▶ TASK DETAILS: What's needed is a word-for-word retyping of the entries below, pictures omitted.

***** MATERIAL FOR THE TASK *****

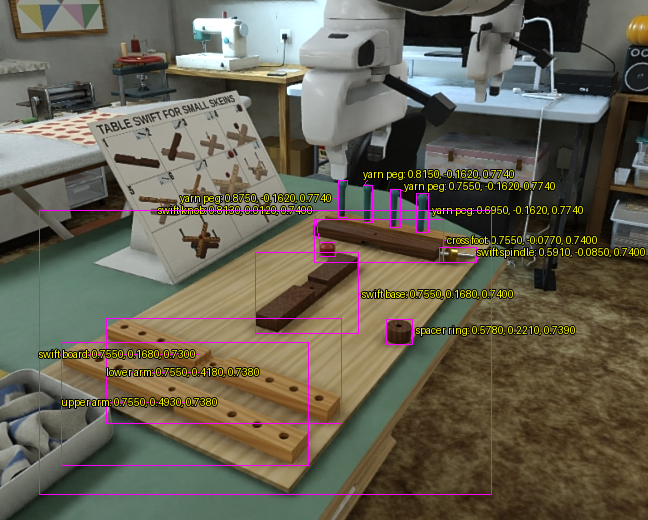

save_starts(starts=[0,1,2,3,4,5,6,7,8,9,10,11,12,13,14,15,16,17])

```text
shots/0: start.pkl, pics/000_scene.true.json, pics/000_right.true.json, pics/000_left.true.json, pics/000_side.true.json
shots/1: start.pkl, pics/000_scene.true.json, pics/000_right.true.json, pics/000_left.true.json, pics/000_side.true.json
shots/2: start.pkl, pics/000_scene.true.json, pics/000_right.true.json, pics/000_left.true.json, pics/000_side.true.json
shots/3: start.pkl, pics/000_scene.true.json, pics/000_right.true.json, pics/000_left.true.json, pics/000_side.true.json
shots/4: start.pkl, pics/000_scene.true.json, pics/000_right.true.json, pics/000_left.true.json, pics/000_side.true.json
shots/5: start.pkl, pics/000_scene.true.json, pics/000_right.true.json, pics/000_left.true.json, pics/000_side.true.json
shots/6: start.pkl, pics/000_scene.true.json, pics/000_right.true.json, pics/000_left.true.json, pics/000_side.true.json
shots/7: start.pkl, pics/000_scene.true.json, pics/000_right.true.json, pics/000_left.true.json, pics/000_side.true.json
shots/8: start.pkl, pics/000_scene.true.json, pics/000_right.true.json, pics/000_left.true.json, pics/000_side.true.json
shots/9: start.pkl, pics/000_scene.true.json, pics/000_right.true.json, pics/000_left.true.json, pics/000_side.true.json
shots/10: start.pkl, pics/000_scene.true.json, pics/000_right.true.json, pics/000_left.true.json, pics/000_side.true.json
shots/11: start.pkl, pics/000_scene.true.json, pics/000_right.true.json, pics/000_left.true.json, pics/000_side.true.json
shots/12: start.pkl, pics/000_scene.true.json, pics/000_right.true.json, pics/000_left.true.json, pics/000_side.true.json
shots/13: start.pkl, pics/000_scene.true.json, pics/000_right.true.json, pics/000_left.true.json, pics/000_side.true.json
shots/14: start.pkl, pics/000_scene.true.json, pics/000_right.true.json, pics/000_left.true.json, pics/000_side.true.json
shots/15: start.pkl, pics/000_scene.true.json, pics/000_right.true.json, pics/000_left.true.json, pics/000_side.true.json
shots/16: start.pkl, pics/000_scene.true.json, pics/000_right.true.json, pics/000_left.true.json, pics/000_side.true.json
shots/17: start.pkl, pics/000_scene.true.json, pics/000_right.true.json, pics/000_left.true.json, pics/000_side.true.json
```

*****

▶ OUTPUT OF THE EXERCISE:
save_starts(starts=[0,1,2,3,4,5,6,7,8,9,10,11,12,13,14,15,16,17])

```text
shots/0: start.pkl, pics/000_scene.true.json, pics/000_right.true.json, pics/000_left.true.json, pics/000_side.true.json
shots/1: start.pkl, pics/000_scene.true.json, pics/000_right.true.json, pics/000_left.true.json, pics/000_side.true.json
shots/2: start.pkl, pics/000_scene.true.json, pics/000_right.true.json, pics/000_left.true.json, pics/000_side.true.json
shots/3: start.pkl, pics/000_scene.true.json, pics/000_right.true.json, pics/000_left.true.json, pics/000_side.true.json
shots/4: start.pkl, pics/000_scene.true.json, pics/000_right.true.json, pics/000_left.true.json, pics/000_side.true.json
shots/5: start.pkl, pics/000_scene.true.json, pics/000_right.true.json, pics/000_left.true.json, pics/000_side.true.json
shots/6: start.pkl, pics/000_scene.true.json, pics/000_right.true.json, pics/000_left.true.json, pics/000_side.true.json
shots/7: start.pkl, pics/000_scene.true.json, pics/000_right.true.json, pics/000_left.true.json, pics/000_side.true.json
shots/8: start.pkl, pics/000_scene.true.json, pics/000_right.true.json, pics/000_left.true.json, pics/000_side.true.json
shots/9: start.pkl, pics/000_scene.true.json, pics/000_right.true.json, pics/000_left.true.json, pics/000_side.true.json
shots/10: start.pkl, pics/000_scene.true.json, pics/000_right.true.json, pics/000_left.true.json, pics/000_side.true.json
shots/11: start.pkl, pics/000_scene.true.json, pics/000_right.true.json, pics/000_left.true.json, pics/000_side.true.json
shots/12: start.pkl, pics/000_scene.true.json, pics/000_right.true.json, pics/000_left.true.json, pics/000_side.true.json
shots/13: start.pkl, pics/000_scene.true.json, pics/000_right.true.json, pics/000_left.true.json, pics/000_side.true.json
shots/14: start.pkl, pics/000_scene.true.json, pics/000_right.true.json, pics/000_left.true.json, pics/000_side.true.json
shots/15: start.pkl, pics/000_scene.true.json, pics/000_right.true.json, pics/000_left.true.json, pics/000_side.true.json
shots/16: start.pkl, pics/000_scene.true.json, pics/000_right.true.json, pics/000_left.true.json, pics/000_side.true.json
shots/17: start.pkl, pics/000_scene.true.json, pics/000_right.true.json, pics/000_left.true.json, pics/000_side.true.json
```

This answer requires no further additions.